Ma méthode est simple. N'importe quel membre de votre famille ou vos contremaîtres peuvent l'utiliser. J'ai noté un certain nombre de différences parmi les esclaves : et je prends ces différences et je les amplifie. J'emploie la crainte, la méfiance, et l'envie pour contrôler. Ces méthodes ont fonctionné dans ma modeste plantation aux Antilles et elles fonctionneront dans tout le Sud. Prenez cette simple petite liste de différences, et pensez à elles. En première position sur ma liste l'"âge", mais il est là seulement parce qu'il commence par "A" ; la seconde est "la couleur" ou les nuances de teinte, il y aussi l'intelligence, la taille, le sexe, la dimension des plantations, le statut sur la plantation, l'attitude des propriétaires, si l'esclave vit dans la vallée, sur la colline, à l'Est, à l'Ouest, au Nord, au Sud, s'il a les cheveux fins, les cheveux crépus, s'il est grand ou petit.

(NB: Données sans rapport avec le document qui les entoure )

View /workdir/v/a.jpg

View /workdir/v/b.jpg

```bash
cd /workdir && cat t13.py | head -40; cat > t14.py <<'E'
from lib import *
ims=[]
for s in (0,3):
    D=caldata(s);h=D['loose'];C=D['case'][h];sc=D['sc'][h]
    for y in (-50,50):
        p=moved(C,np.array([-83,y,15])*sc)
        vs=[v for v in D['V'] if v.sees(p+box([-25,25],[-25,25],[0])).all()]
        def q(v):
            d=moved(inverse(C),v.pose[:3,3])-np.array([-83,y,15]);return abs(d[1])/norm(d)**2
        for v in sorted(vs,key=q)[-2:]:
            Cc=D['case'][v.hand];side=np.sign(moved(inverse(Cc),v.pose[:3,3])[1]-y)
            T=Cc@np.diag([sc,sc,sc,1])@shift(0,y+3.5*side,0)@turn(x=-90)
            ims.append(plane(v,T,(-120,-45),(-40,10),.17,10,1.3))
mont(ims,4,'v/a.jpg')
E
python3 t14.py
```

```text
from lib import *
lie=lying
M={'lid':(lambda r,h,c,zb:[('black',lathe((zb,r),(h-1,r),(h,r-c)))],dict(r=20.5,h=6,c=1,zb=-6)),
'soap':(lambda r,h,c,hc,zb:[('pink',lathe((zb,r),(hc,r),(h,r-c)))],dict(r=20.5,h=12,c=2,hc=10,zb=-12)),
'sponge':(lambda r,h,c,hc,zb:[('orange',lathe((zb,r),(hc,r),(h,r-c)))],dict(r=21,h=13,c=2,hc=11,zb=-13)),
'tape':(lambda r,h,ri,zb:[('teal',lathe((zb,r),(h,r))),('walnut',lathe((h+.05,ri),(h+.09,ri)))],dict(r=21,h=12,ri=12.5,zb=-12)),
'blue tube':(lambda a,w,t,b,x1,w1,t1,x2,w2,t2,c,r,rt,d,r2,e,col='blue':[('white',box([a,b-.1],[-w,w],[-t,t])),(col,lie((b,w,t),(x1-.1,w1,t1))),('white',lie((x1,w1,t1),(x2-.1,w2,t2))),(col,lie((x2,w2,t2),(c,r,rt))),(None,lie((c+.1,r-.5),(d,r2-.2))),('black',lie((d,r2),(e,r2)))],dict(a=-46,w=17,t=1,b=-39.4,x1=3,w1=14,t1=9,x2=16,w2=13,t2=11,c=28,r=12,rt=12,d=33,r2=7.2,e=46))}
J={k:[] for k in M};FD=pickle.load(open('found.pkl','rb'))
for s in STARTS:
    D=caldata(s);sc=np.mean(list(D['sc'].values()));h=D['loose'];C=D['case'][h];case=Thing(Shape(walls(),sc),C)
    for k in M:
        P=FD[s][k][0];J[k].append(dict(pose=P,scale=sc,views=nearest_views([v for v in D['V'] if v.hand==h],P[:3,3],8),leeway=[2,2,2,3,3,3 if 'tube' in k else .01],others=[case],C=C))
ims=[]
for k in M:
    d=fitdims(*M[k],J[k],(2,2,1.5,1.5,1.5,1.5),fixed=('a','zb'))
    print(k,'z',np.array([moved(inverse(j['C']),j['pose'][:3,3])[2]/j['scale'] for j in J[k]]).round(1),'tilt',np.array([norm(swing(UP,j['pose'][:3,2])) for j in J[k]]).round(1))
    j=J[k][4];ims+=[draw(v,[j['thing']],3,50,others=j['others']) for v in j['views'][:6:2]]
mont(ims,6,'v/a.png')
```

Maintenant que vous avez une liste de différences, je vous donnerai un plan d'action - mais avant cela je vous assure que la méfiance est plus forte que la confiance et l'envie est plus forte que l'adulation, le respect ou l'admiration. L'esclave noir après réception de cet endoctrinement sera maintenu et s'auto- réapprovisionnera et s'auto- régénérera pour des centaines, peut-être des milliers d'années.

N'oubliez pas que vous devez monter le vieux mâle noir contre le jeune mâle noir, et le jeune mâle noir contre le vieux mâle noir. Vous devez employer les esclaves foncés de peau contre les esclaves clairs de peau et les esclaves clairs de peau contre les esclaves foncés de peau. Vous devez employer la femelle contre le mâle, et le mâle contre la femelle. Vous devez également faire en sorte que vos domestiques blancs et les contremaîtres se méfient de tous les noirs, mais il est nécessaire que vos esclaves nous fassent confiance et dépendent de nous. Ils doivent nous aimer, nous respecter et ne faire confiance qu'à nous.


Messieurs, ces kits sont vos clefs pour le contrôle. Employez-les. Faites-les employer par vos épouses et vos enfants, ne manquez jamais une occasion. S'ils sont utilisés intensément pendant une année, les esclaves, eux-mêmes, resteront perpétuellement méfiants. Merci, messieurs.»